Je raye tout ce qui est didactique (ne pas trop expliquer au lecteur, qu’il le déduise lui-même, c’est bien plus plaisant), je gomme les redites, les répétitions, les phrases alambiquées, les effets de style, d’une certaine manière on peut dire que j’élague, j’enlève le superflu pour que mon texte, clair et fluide, puisse emporter l’adhésion du lecteur.
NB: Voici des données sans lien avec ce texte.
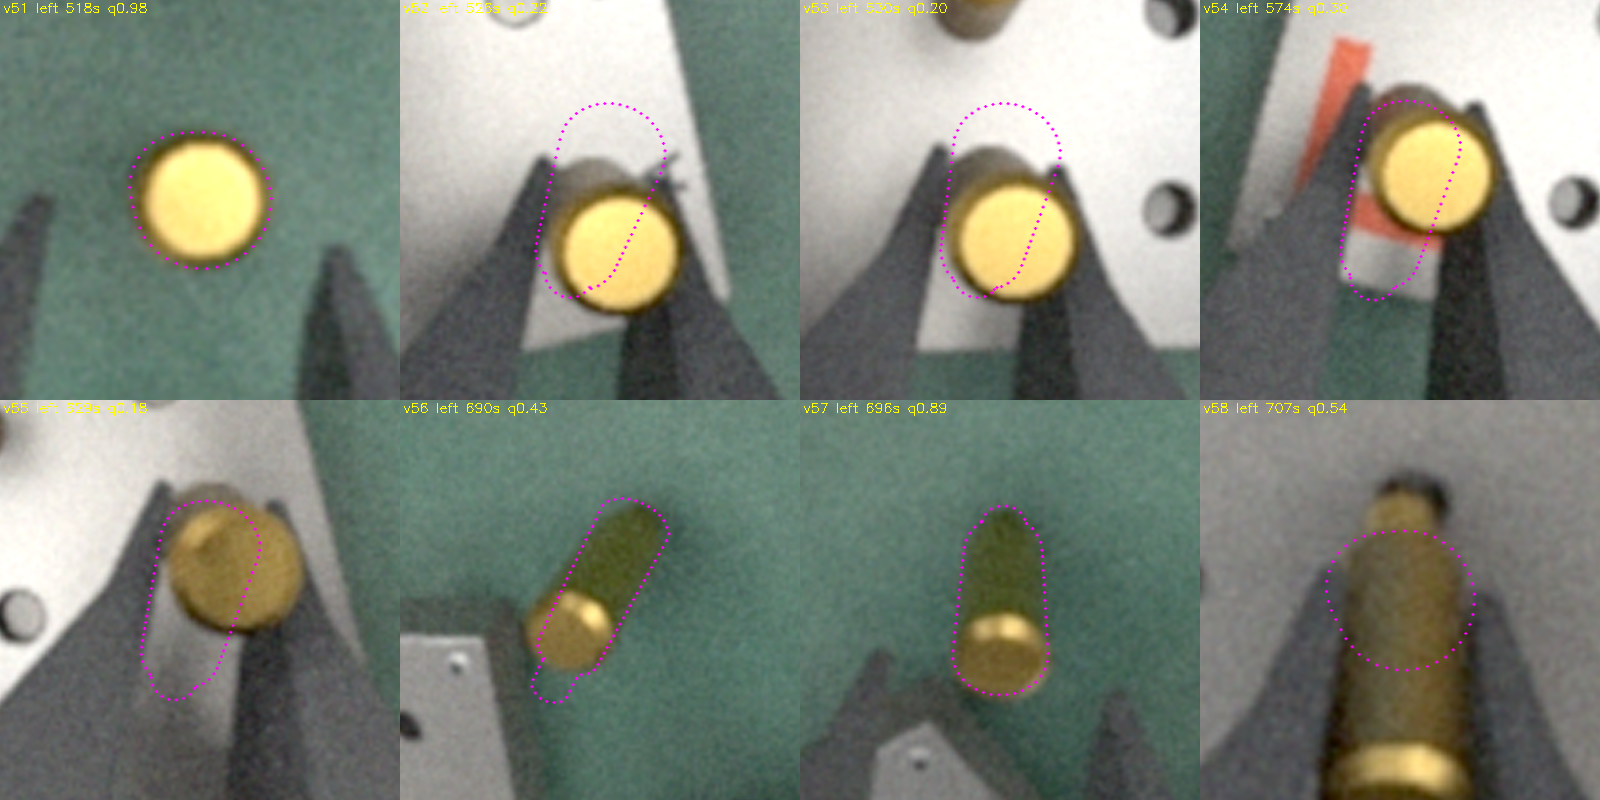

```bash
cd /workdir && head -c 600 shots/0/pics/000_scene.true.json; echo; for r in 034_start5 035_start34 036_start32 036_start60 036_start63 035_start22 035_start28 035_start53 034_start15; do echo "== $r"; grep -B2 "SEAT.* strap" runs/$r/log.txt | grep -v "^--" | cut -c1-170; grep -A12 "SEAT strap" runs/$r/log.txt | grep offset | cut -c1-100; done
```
La correction du manuscrit
Fini le second jet ! Après bien trop mois de labeur… Je repasse sur l’ordinateur pour apporter tous les rectificatifs notés manuscritement. Puis j’imprime à nouveau. La correction s’impose maintenant. Une sorte de troisième jet. Reste-t-il encore quelques maladresses ? Je les redresse par une autre phrase. Ce paragraphe n’est pas à sa place ? Est-il utile ? Je le déplace ou je le supprime. Je passe au peigne fin l’orthographe.
Le choix du titre
A la fin, le tapuscrit est prêt à être envoyé aux éditeurs. Il ne manque plus que le titre qui me vient quand le point final est mis. J’en recense une dizaine, je reviens dessus plusieurs fois, je laisse passer du temps et un jour le titre m’est révélé. Comme une évidence. Comme une vérité.